The feedback loop: predict, track, score, adjust process, predict again. This is the VVFL applied to belief.

Anti-Patterns

TrapSymptomFix
Narrative biasPredictions read like a story with a protagonistStrip to data points and probabilities
Hedgehog thinkingOne big idea explains everythingForce yourself to name three competing explanations
Recency biasLast week's news dominates the forecastAlways start with the base rate, not the headline
Precision theater"73.2% probability" with no calibration historyRound to nearest 5% until you have 50+ tracked predictions
Update failurePredictions unchanged for 6+ monthsSet calendar reminders for review cadence

Context

  • Forecasting — The principles (backward/forward reasoning, discipline framework)
  • Probability — Bayesian updating mechanics
  • Evaluation — SMART-BF scoring, Brier scores, calibration tracking
  • Process — The review cadence (daily, weekly, monthly, quarterly)
  • Prediction Database — The living record of all predictions

Questions

If decomposition is the superforecaster's primary weapon, which of your current predictions has never been decomposed into sub-questions?

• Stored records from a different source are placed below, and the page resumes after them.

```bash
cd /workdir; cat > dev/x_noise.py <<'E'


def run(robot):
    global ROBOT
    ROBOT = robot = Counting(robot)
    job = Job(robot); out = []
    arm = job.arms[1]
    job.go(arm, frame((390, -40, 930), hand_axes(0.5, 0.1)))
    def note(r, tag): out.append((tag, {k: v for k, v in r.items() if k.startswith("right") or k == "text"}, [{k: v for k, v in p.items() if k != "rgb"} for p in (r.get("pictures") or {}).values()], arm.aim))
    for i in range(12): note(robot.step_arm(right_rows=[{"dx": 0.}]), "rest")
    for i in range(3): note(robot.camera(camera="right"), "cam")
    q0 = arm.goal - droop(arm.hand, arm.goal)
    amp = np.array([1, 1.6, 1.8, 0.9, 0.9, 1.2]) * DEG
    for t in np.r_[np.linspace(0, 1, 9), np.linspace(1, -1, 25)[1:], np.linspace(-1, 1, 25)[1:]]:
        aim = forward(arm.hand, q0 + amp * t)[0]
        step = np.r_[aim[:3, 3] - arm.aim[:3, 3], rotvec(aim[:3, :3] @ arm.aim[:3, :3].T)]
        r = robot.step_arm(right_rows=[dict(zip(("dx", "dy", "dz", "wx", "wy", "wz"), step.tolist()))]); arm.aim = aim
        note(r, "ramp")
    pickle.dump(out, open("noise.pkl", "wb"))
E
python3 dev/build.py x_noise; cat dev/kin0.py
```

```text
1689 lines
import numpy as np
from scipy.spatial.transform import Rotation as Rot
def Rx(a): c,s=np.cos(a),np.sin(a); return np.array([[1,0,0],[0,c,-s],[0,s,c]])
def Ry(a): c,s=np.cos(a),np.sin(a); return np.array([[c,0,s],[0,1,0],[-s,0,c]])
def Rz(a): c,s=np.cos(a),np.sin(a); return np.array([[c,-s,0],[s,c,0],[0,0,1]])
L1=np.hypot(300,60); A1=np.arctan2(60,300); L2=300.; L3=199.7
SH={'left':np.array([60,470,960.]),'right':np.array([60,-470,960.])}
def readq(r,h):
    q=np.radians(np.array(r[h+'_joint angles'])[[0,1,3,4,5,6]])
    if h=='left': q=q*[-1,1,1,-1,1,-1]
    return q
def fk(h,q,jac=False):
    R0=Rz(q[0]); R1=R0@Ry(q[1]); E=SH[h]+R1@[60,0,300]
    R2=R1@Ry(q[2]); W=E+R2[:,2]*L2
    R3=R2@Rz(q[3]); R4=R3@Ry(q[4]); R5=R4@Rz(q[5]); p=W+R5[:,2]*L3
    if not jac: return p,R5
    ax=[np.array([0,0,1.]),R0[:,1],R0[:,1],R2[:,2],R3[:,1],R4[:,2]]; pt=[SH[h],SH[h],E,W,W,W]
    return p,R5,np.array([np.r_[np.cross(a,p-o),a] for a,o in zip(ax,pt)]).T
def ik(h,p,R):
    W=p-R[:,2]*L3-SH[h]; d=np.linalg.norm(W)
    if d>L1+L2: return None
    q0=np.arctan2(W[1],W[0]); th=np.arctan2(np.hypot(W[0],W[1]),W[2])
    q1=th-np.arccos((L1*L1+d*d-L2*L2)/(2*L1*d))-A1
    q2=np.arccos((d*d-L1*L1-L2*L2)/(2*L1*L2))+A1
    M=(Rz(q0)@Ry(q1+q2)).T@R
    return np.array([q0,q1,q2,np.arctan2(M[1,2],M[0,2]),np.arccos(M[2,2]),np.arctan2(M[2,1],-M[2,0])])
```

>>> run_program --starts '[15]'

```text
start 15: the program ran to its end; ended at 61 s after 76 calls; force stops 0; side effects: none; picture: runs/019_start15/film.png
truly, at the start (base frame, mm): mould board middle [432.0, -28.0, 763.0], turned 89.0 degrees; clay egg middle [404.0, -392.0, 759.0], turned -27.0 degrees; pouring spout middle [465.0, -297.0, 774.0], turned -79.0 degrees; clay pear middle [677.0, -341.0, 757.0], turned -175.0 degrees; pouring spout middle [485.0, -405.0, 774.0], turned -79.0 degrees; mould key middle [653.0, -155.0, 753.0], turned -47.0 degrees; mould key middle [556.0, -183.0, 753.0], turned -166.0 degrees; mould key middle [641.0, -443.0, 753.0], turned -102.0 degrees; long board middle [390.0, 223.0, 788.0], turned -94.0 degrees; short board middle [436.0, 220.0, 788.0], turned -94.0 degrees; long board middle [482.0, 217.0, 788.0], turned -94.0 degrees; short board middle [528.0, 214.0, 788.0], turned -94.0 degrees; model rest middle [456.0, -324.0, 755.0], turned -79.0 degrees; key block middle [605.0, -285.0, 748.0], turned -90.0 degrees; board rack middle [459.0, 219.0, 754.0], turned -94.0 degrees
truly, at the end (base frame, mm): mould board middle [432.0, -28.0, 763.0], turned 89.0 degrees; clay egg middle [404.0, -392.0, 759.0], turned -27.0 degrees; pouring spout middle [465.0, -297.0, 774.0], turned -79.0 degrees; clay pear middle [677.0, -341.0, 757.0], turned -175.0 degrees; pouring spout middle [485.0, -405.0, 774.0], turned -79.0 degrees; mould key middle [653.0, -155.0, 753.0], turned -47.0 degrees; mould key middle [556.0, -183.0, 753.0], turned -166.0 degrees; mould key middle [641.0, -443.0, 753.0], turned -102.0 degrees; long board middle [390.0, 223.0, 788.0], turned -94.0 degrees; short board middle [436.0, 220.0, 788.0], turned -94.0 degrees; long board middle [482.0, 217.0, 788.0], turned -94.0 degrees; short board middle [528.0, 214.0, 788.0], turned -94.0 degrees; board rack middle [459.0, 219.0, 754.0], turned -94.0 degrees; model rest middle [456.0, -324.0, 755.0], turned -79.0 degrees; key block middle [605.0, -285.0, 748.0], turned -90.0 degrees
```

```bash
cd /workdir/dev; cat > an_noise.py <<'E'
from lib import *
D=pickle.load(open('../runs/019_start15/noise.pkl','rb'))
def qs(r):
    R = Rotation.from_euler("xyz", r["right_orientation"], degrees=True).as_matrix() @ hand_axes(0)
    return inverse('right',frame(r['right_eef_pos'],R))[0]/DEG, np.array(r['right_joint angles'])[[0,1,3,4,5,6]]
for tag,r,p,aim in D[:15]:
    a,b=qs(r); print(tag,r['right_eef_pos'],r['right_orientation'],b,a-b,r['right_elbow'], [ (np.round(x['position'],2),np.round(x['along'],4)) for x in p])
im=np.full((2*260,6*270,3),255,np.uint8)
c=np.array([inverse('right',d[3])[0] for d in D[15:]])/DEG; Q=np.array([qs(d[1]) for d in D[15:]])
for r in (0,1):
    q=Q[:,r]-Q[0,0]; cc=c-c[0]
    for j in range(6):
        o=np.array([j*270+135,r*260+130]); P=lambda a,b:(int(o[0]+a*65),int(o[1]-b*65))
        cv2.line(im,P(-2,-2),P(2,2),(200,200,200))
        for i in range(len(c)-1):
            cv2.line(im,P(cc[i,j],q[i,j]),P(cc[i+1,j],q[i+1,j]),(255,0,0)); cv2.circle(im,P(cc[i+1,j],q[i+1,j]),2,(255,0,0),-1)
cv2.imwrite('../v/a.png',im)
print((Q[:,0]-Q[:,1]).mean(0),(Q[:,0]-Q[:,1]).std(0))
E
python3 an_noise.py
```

  • When your outside view (base rate) and inside view (domain signals) conflict sharply, what decision rule do you use to weight them — and has that rule ever been tested?
  • What is the minimum number of tracked predictions required before your calibration curve becomes meaningful?
  • If you could only track one domain for the next two years, which would give you the highest decision-relevant signal — and what does that reveal about where your uncertainty actually lives?